Total knee arthroplasty (TKA) is commonly performed; approx 15% of Americans age 70+ have had a TKA (1) and this number will increase for the foreseeable future (2, 3). Low bone density is common in these individuals with approx 1/3 having osteoporosis preoperatively (4, 5). Furthermore, TKA causes distal femoral bone loss of approx 15% (6) within 12 mo, further (7, 8, 9, 10, 11) predisposing to periprosthetic fracture. As low bone mineral density (BMD) is common and these fractures are generally caused by falls (12), they have many similarities with classical osteoporosis-related fractures. These fractures are generally in the supracondylar region of the distal femur (13), and occur in 0.3%–5.5% of patients after a primary TKA, and in 1.6%–38.0% after a TKA revision (14, 15, 16). Femoral fractures after TKA are technically challenging to repair (17) and are associated with longer hospital stay, frequent readmission, and high mortality rates (18, 19, 20, 21); indeed, the morbidity and mortality consequences are strikingly similar to classic osteoporotic hip fractures (14, 15, 16, 18, 19, 20, 21, 22).
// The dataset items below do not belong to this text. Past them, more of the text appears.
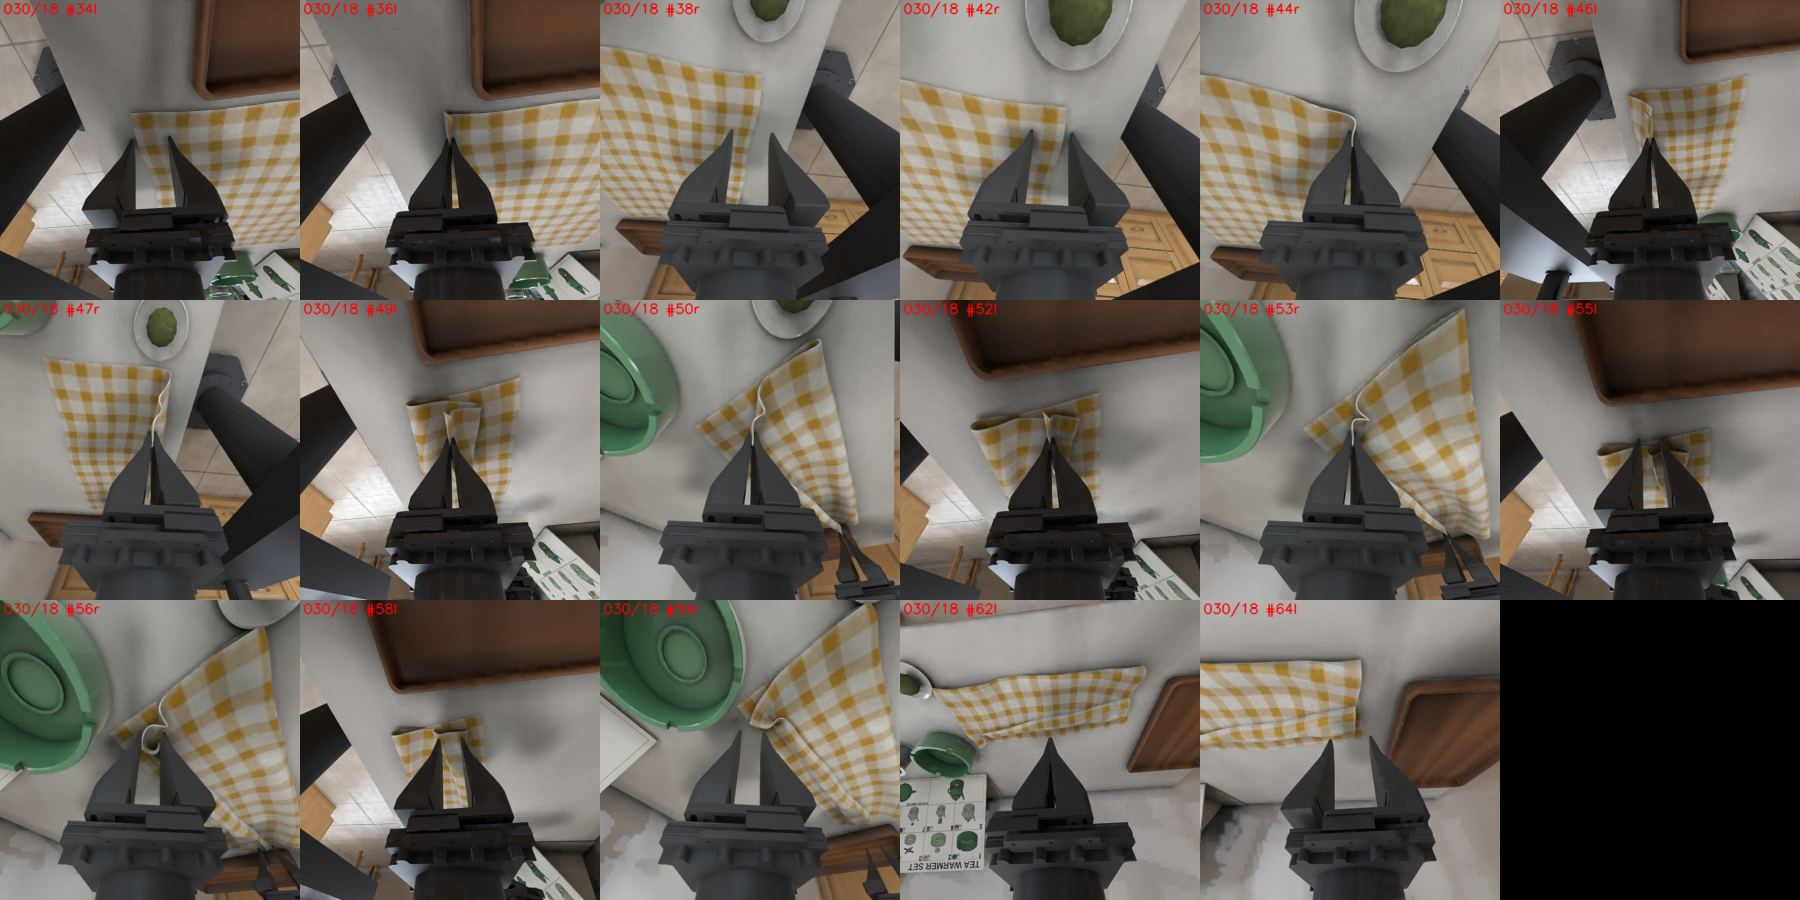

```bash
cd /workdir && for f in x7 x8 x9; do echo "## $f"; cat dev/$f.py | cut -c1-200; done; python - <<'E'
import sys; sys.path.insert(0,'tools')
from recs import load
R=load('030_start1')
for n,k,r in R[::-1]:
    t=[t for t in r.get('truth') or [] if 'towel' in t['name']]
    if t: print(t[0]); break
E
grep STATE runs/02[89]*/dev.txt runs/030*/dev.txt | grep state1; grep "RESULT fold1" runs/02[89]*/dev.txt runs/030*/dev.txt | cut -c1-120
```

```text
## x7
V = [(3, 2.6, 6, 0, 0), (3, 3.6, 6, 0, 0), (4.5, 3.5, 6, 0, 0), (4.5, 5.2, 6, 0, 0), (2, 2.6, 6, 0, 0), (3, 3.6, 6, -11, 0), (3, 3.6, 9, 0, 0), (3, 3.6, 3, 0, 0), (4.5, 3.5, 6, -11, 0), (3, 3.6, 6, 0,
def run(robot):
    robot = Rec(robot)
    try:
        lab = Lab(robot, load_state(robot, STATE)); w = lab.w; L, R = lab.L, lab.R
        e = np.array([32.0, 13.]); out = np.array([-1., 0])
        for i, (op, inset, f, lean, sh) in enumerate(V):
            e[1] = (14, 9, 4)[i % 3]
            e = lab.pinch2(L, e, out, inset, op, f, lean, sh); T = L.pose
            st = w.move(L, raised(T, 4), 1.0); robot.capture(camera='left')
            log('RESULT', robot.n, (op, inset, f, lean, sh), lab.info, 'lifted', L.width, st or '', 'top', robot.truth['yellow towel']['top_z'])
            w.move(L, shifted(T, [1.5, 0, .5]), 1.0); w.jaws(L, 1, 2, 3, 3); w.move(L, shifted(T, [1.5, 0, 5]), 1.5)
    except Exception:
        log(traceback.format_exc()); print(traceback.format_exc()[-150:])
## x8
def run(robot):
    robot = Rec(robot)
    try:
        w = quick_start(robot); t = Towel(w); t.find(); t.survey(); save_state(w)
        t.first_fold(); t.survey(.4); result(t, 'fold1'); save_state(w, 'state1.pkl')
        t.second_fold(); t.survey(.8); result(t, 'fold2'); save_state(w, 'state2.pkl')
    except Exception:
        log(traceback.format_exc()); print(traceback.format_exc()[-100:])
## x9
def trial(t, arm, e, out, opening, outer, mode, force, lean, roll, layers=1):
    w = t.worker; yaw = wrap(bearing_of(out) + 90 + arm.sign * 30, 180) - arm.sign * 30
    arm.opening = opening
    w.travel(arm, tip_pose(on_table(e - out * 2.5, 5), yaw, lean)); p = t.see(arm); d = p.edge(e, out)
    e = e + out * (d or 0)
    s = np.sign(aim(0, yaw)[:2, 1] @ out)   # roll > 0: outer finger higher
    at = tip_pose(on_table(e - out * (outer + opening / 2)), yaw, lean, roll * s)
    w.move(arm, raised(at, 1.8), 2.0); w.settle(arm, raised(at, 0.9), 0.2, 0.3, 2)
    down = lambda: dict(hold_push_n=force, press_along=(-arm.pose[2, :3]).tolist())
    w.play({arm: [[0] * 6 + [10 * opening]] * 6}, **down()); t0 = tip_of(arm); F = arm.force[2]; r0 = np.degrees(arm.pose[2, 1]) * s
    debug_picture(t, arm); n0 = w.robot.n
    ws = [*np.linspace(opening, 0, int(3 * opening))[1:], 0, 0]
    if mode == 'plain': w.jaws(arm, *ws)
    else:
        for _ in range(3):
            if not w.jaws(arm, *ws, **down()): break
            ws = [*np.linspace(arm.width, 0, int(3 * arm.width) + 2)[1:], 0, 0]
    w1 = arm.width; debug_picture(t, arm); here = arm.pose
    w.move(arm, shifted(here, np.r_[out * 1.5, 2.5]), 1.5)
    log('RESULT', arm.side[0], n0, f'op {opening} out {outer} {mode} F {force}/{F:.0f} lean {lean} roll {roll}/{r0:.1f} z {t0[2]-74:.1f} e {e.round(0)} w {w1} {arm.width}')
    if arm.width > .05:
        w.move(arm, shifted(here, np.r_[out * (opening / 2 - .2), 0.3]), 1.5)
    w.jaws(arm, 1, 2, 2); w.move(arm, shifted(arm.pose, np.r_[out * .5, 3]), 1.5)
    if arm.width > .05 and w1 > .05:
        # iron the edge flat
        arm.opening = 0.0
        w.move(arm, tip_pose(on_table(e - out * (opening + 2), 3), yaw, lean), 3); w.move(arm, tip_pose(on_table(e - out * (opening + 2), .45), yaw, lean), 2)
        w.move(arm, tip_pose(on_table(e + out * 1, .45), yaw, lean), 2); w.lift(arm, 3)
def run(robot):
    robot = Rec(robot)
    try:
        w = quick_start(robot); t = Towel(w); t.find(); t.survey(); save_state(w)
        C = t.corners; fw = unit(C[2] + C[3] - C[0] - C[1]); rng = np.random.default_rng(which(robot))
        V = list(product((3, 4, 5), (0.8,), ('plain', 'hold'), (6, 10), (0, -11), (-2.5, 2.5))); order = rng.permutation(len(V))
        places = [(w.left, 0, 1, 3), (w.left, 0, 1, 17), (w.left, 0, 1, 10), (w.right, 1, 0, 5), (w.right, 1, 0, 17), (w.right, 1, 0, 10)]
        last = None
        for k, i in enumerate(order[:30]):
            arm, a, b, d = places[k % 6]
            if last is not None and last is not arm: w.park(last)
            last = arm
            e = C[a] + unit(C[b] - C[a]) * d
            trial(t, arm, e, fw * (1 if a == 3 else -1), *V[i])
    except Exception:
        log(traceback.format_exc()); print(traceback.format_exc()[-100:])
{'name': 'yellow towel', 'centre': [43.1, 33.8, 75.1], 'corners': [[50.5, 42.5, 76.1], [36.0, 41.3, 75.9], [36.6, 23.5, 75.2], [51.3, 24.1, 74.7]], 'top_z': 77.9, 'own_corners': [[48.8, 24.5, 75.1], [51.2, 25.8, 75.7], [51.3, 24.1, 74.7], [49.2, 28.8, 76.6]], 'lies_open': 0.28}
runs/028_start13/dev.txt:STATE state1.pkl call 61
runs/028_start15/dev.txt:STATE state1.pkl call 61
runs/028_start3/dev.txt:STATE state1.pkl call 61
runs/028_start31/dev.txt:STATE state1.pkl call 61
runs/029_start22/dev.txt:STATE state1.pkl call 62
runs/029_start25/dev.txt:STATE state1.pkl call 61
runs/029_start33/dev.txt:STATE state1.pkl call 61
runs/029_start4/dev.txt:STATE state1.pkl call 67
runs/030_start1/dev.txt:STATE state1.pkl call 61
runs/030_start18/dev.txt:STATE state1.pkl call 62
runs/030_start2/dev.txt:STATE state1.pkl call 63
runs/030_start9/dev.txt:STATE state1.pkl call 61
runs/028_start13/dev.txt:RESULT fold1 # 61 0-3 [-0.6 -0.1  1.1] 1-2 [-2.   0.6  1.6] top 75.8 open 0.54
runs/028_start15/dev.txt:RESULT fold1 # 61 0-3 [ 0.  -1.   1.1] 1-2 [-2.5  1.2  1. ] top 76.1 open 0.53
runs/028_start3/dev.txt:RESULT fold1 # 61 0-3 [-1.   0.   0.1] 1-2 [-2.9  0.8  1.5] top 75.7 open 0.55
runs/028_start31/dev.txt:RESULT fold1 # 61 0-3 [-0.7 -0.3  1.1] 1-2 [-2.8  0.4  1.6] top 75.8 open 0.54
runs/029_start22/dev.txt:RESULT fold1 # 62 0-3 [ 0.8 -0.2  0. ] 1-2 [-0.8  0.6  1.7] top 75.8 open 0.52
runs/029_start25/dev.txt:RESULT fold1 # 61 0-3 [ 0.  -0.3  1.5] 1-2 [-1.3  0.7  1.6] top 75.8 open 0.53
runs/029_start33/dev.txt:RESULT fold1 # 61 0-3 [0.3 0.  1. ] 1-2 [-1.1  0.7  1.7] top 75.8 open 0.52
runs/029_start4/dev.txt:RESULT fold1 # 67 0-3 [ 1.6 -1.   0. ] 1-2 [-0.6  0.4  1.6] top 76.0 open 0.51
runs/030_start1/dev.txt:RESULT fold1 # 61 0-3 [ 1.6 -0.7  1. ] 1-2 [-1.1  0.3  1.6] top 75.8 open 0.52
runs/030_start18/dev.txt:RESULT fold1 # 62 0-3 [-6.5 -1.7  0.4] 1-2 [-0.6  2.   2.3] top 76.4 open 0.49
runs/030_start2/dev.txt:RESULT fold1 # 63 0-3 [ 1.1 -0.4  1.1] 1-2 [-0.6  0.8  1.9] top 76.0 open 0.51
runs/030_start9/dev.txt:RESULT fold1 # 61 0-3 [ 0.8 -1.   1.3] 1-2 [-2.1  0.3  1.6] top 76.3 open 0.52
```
As the number of TKA procedures grows and implant long-term survival increases, periprosthetic fracture risk will become a greater healthcare issue (14, 15, 16). Thus, increased recognition of the scope of this problem and efforts to reduce periprosthetic fracture risk are essential. Additionally, poor bone quality may increase the risk for revision surgery following total joint arthroplasty, thus bone-active medications may enhance implant survival. Consistent with this, a meta-analysis (23) found long-term bisphosphonate use reduced revision risk after total knee or total hip arthroplasty by 52%. Finally, orthopedic surgeons report that bone quality knowledge affect surgical decision making and choice of arthroplasty implant (24).

As DXA is a widely utilized tool to assess skeletal status, it is logical that this methodology be utilized to assist with orthopedic preoperative planning and subsequent periprosthetic fracture mitigation. As could be expected, those with low DXA-measured BMD are at increased risk of periprosthetic fracture and other postoperative complications (25) and distal femur BMD is lower in the operated leg post-TKA (26). In addition to measuring BMD, DXA can assess bone texture; a surrogate for microarchitecture. Currently, trabecular bone score (TBS) is used as a surrogate of lumbar spine microarchitecture using gray-level variation thereby improving fracture prediction and risk assessment independent of BMD (27). Until recently, TBS utility was limited to the lumbar spine. New software, Texture Research Imaging Platform (TRIP) applies the principles of gray-level texture scores to any skeletal site using various image modalities to generate a bone texture score (TBS ORTHO). This value is analogous to the TBS of the lumbar spine. It is logical that femoral microarchitecture is adversely affected by TKA and that this predisposes to periprosthetic fracture. However, distal femur bone microarchitecture after TKA has not been previously studied using DXA. Thus, the purpose of this study was to evaluate the utility and reproducibility of TRIP in the distal femur of patients with unilateral knee replacements. It is plausible that this measurement could ultimately serve as a supplement to BMD to facilitate surgical decision-making and improve prediction of postoperative periprosthetic fracture risk.